I would encourage you to look at the three threads that I have posted using validated data regarding trends. These are my data driven opinions. I am not just pulling numbers out of my rectum
+++++
OK. I did that. I read your long post from yesterday. So I agree that you have some background in this area. I just don’t agree with you on the supposed slowing of the growth in U.S. infection and death rates that you seem to see.

We may be looking at different data sets. I’m not paying much attention to how the world is doing for at least a couple of reasons: I believe nothing the Chinese tell us and there is the excellent but unusual performance by South Korea. Both distort the world level data.

I use the Wikipedia articles for the U.S. for my data. Your mileage may vary but that is my source.

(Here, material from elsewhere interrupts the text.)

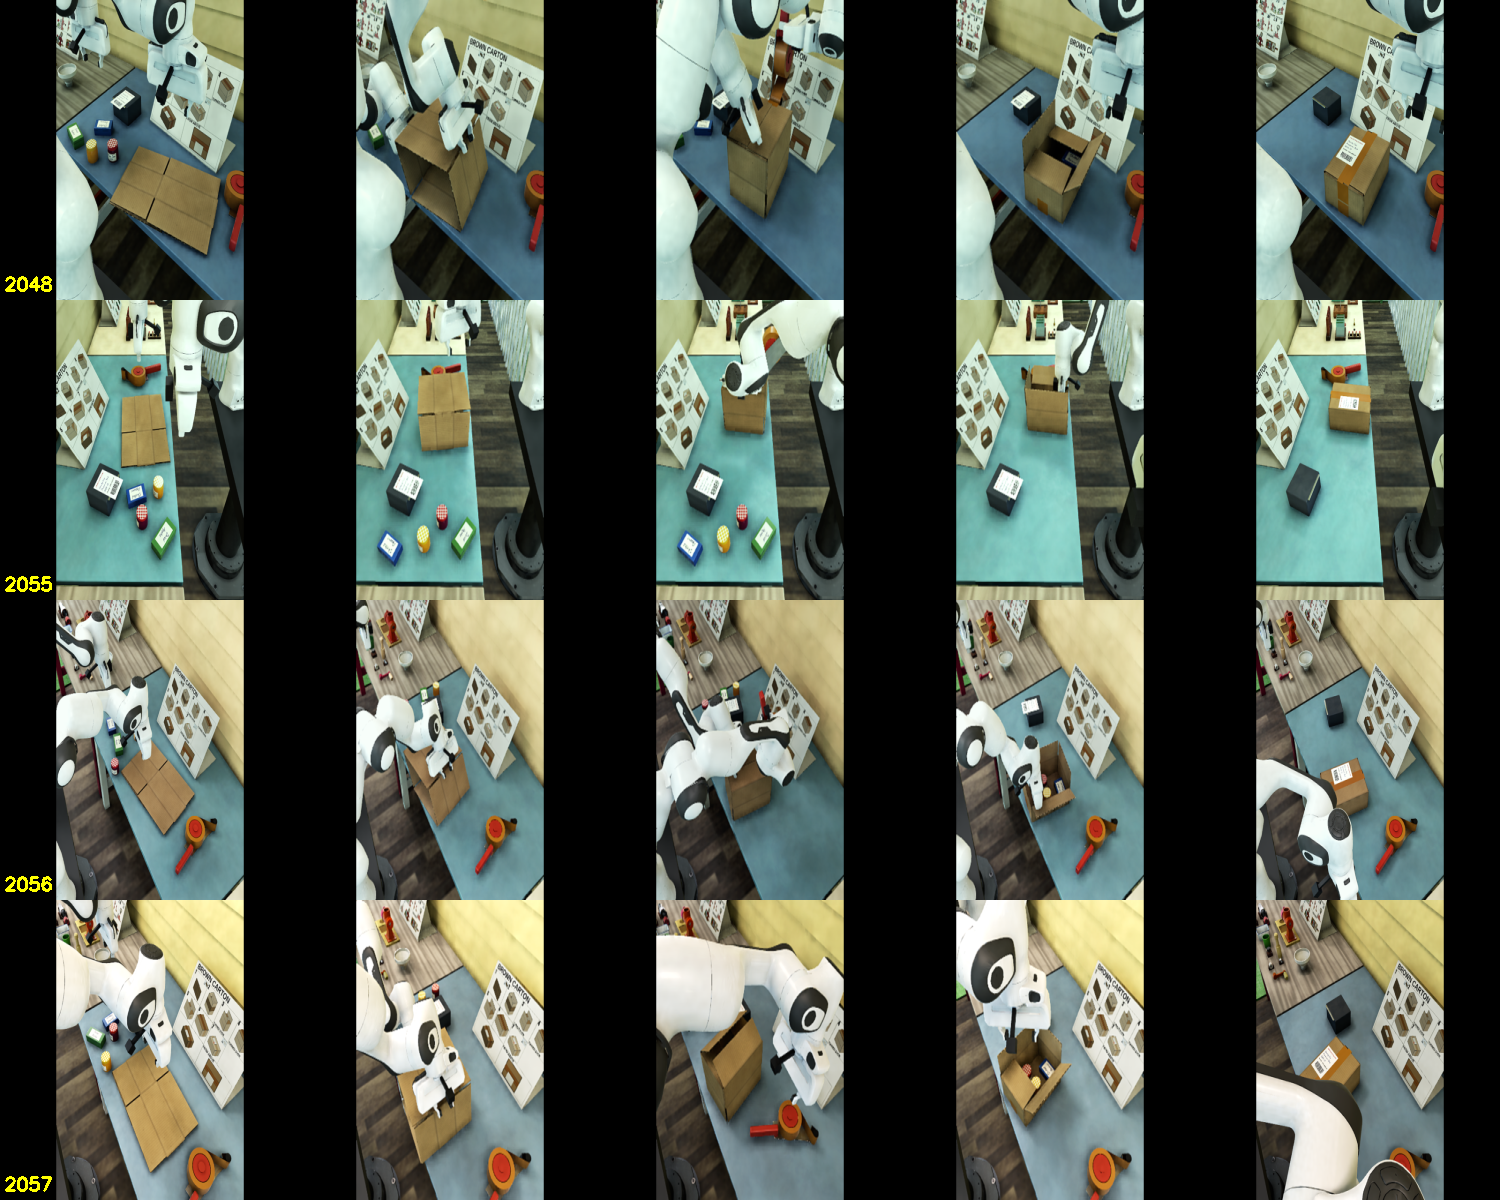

The U.S. is currently running infection rates in the 35% to 45% range. 38% yesterday. 49% a few days ago. We have experienced very close to an order of magnitude increase in declared infections in the last week and over a 6-fold increase in fatalities in the same timeframe.

So where do I look to find a slowdown, particularly one that will get us to South Korean infection and death rate levels in the next 4 weeks?

I really don’t think you can answer that. The data just doesn’t support that view. I wish it did but, with all due respect, I just don’t see it.


174 posted on 03/23/2020 8:23:05 AM PDT by InterceptPoint (Ted, you finally endorsed.)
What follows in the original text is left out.